How did a century-old play become one of this season’s notable premieres? Thanks to the vintage-play rescuers at New York City’s Mint Theater, The Price of Thomas Scott, written by English playwright Elizabeth Baker in 1913, finally reached U.S. shores more than half a century after the writer’s death (and considerably longer since its debut in England). The production, which ran Jan. 25-March 23, was just the first of the company’s planned Meet Miss Baker series, a two-year commitment to presenting the playwright’s long-neglected.
Mint has long specialized in “lost” plays, with a mission of creating a new life for such works through productions and supplemental programming. That mission sprang, artistic director Jonathan Bank says, from his interest in “old-fashioned, narrative-driven” plays that audiences aren’t already familiar with. He says he wants audiences to “be wondering how the play ends instead of wondering what clever ideas the director might have.” In the company’s early days, he adds, audiences came for the stories, not so much for the chance to see neglected works. But eventually the idea of recovering forgotten plays became interesting to theatregoers as well. This spike in interest inspired Bank to put a particular focus on this recovery mission, changing the theatre’s slogan from “Good Stories Well Told” to “Lost Plays Found Here.”
Since then Mint has made commitments to these under-performed playwrights: Of the 38 playwrights listed in the theatre’s production history (which can be viewed by year or playwright), 12 have had at least 2 plays produced by the theatre. These commitments, however, are not usually premeditated; indeed Bank claims that he randomly stumbles upon the works Mint produces. Certain series, however, have more intentional origins. Such an example is found in Mint’s decade-long Teresa Deevy Project, which has included four productions and two publications of work by the little-known 1930s-era Irish playwright.
“That was a specific instance where I thought, who were the women in Ireland?” says Bank, who looked through the Abbey Theatre’s early production history for an answer. This produced a list of about nine names of women who’d had multiple productions, each of whom Bank then looked up separately. Of the nine, only one name produced any results: Teresa Deevy. Thus was the Teresa Deevy Project born, reintroducing the playwright to the world beginning in 2010. Mint’s championing of Deevy’s work—a near decade-long commitment that is still not complete—has so far included productions of Katie Roche, Wife to James Whelan, and Temporal Powers, as well as an anthology of four short plays under the title The Suitcase Under the Bed. Two collections of her plays have also been published as part of Mint’s Reclaimed series.
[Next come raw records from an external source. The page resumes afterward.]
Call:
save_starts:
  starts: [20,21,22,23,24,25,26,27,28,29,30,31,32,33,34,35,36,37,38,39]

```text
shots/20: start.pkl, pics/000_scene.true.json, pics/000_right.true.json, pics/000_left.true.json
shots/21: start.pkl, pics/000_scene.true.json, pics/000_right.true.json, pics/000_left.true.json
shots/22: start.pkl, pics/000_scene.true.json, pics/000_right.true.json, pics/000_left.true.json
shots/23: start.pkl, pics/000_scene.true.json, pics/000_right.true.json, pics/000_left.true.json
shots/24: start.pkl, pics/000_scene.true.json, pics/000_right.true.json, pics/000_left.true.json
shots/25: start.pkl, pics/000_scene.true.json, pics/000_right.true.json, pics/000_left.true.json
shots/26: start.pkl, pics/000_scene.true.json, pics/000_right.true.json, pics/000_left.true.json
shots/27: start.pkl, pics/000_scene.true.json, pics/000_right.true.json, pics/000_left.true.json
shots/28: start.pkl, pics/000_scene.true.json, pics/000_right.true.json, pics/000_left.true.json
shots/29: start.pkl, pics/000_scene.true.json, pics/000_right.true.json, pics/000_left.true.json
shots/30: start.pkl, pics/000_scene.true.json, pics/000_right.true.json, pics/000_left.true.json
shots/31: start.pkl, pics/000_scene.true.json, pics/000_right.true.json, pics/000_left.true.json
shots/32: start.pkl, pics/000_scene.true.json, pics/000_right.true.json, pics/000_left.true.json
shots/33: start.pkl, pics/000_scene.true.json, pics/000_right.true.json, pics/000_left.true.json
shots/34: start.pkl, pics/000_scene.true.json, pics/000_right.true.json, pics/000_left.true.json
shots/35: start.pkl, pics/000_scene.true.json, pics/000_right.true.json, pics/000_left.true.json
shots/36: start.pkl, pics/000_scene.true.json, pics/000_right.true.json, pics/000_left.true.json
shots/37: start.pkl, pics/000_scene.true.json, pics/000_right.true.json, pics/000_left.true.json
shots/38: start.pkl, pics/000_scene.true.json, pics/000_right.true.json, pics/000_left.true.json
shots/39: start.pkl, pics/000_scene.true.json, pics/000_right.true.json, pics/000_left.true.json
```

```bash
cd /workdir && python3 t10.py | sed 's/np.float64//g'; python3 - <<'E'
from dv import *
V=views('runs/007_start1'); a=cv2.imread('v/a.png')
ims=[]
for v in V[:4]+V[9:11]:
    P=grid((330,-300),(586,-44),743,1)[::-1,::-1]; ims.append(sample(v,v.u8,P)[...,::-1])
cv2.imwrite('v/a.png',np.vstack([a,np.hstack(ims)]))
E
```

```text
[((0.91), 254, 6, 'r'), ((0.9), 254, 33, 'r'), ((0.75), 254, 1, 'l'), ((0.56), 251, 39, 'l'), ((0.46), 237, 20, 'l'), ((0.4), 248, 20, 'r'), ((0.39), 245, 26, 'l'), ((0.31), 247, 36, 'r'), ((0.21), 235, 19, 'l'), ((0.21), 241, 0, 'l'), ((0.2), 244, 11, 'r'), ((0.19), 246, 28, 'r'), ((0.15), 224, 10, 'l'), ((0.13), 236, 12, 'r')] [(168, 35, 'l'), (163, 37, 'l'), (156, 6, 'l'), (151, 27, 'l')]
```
Bank came to Elizabeth Baker’s work in a less planned way. He happened to read Chains, her best-known play, about 20 years ago. While he was excited by the piece then, it didn’t prompt him to look further into Baker’s work. It wasn’t until Bank more recently read The Price of Thomas Scott and revisited Chains that he decided that the world needed to see more of her work. Hence the Meet Miss Baker series, Mint’s second planned commitment to a playwright.
Why Baker? Bank says she wrote plays “that feel personal, that feel charged by something.” This is certainly true of Thomas Scott, in which the title character faces a moral conundrum when a business opportunity conflicts with his religious attitudes. As mentioned in Maya Cantu’s dramaturgical note for the production, Baker grew up in a Nonconformist family—a word used to describe non-Anglican Protestants in England—who disapproved of theatre. Baker started to break away from her family’s strict tenets once she began working in London as a typist, a profession she would remain in even after she was a produced playwright.
“I’ve come to feel that she’s apologizing to her family for going into the theatre,” says Bank of the play’s action and ambiguous message, which reflects Baker’s own struggle between her dramatic calling and her religious roots. “I think she doesn’t know what to think. She has feelings, she has thoughts, it’s all a jumble, and there’s the play.”
Another recurring theme in Baker’s work and life intrigued Bank. “The idea of escape is something bubbling up from her unconscious and living in the work,” he says. In Thomas Scott, the lead character’s child Annie hopes to leave her father’s shop to become a Parisian milliner. In real life, Baker escaped England for a year and a half, living in Rarotonga, one of the Cook Islands off the coast of Australia.
Mint produces supplemental programming for its productions through EnrichMint events. These events, which are free and open to the public, provide contextual information about the productions; i.e., another way to expose the public to unknown playwrights such as Baker. Some of the events for Thomas Scott included a talk on Nonconformism in early 20th-century England and an examination of Baker’s life and work.
Reviews of Thomas Scott ranged from mixed to positive, but Mint plans to continue its commitment to Baker with overlapping productions of her plays Partnership and Chains in 2020, multiple readings of her other plays, and a publication of her work as a part of the Reclaimed series.